Panichsillaphakit Ekkarit, Laohathai Phakwan, Dhachpramuk Dhachdanai, Vatanavicharn Nithiwat
Department of Pediatrics, Faculty of Medicine Siriraj Hospital, Mahidol University, Bangkok, Thailand.
Department of Pediatrics, Faculty of Medicine Siriraj Hospital, Mahidol University, Bangkok, Thailand
BMJ Case Rep. 2025 May 5;18(5):e265089. doi: 10.1136/bcr-2025-265089.
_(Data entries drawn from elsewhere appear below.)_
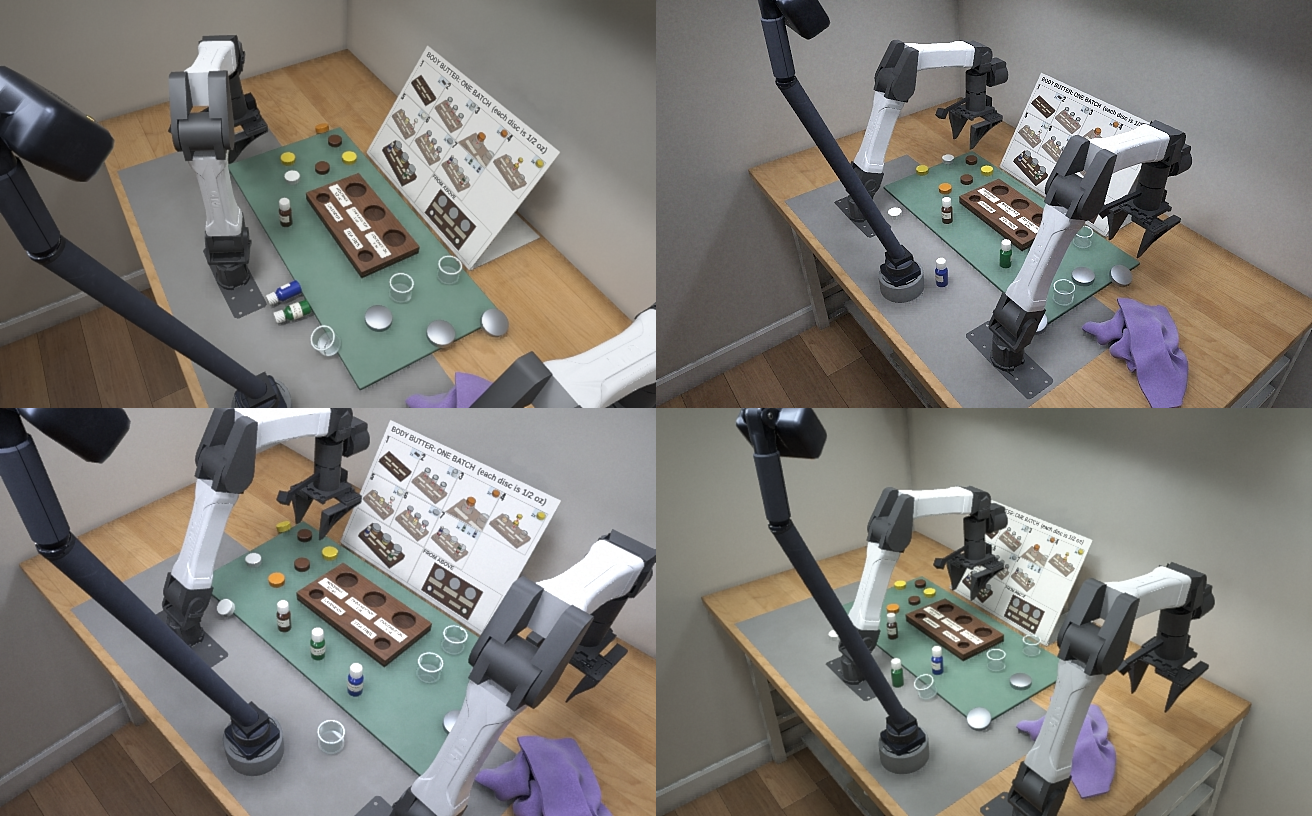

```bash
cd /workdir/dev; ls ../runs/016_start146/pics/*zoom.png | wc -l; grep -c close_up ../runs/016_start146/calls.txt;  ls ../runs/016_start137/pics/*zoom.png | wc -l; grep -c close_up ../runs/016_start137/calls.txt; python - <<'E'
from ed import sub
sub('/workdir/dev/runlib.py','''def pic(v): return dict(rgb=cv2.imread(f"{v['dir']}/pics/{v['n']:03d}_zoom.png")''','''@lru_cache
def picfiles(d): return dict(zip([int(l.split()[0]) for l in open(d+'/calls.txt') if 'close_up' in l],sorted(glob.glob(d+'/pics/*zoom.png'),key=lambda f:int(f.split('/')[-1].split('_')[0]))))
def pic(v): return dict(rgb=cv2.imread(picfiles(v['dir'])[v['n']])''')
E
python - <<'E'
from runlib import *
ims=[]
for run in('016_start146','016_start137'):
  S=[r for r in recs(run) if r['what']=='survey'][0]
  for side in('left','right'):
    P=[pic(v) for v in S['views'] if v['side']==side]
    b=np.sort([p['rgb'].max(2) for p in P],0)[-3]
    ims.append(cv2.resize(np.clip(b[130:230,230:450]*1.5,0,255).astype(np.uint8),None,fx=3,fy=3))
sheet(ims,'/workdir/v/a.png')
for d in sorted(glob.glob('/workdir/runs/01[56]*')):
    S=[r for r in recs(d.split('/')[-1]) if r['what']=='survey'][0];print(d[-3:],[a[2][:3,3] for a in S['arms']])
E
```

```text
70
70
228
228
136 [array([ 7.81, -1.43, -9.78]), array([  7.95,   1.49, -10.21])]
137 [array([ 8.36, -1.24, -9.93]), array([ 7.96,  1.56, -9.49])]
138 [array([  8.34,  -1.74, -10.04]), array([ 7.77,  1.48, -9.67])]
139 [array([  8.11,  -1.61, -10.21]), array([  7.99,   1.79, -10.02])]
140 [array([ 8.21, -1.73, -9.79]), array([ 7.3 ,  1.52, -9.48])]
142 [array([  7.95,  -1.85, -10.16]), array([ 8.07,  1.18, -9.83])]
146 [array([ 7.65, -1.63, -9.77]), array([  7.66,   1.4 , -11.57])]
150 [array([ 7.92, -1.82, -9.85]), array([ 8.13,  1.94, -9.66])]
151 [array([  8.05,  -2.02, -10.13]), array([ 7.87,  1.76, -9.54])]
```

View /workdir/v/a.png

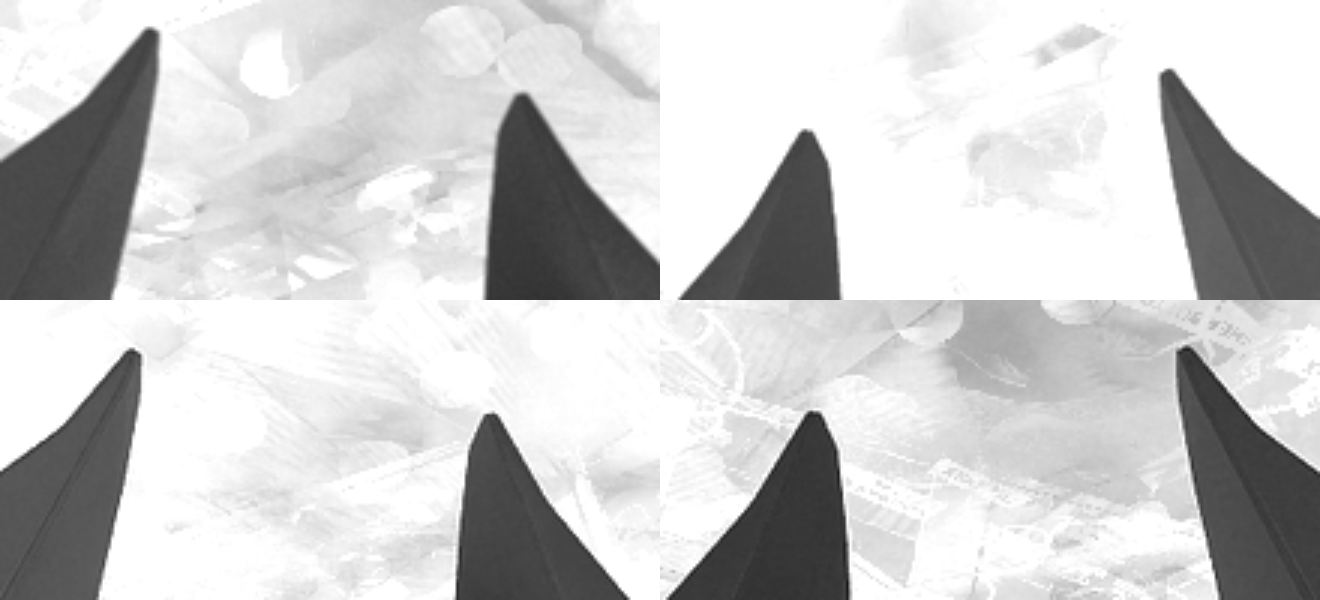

Riboflavin, a vital water-soluble vitamin, serves as a cofactor for numerous enzymes involved in cellular energy metabolism. Riboflavin deficiency can lead to diverse clinical manifestations and metabolic changes that mimic multiple acyl-CoA dehydrogenase deficiency (MADD). We report a case of a preterm female infant dependent on total parenteral nutrition (TPN) with insufficient riboflavin intake. The infant exhibited clinical and biochemical features resembling MADD; however, molecular analysis revealed no pathogenic or likely pathogenic variants associated with MADD or riboflavin transporter defects. Treatment with riboflavin, L-carnitine and multivitamin supplementation resulted in the resolution of clinical and biochemical abnormalities within 1 week. This case highlights that the transient MADD-like features were attributable to riboflavin deficiency induced by TPN.
核黄素是一种重要的水溶性维生素,作为参与细胞能量代谢的多种酶的辅助因子。核黄素缺乏可导致多种临床表现和代谢变化,类似于多种酰基辅酶A脱氢酶缺乏症(MADD)。我们报告一例依赖全胃肠外营养(TPN)且核黄素摄入不足的早产女婴病例。该婴儿表现出类似于MADD的临床和生化特征;然而,分子分析未发现与MADD或核黄素转运体缺陷相关的致病或可能致病变异。补充核黄素、左旋肉碱和多种维生素治疗1周内临床和生化异常得以缓解。该病例强调,短暂的MADD样特征归因于TPN引起的核黄素缺乏。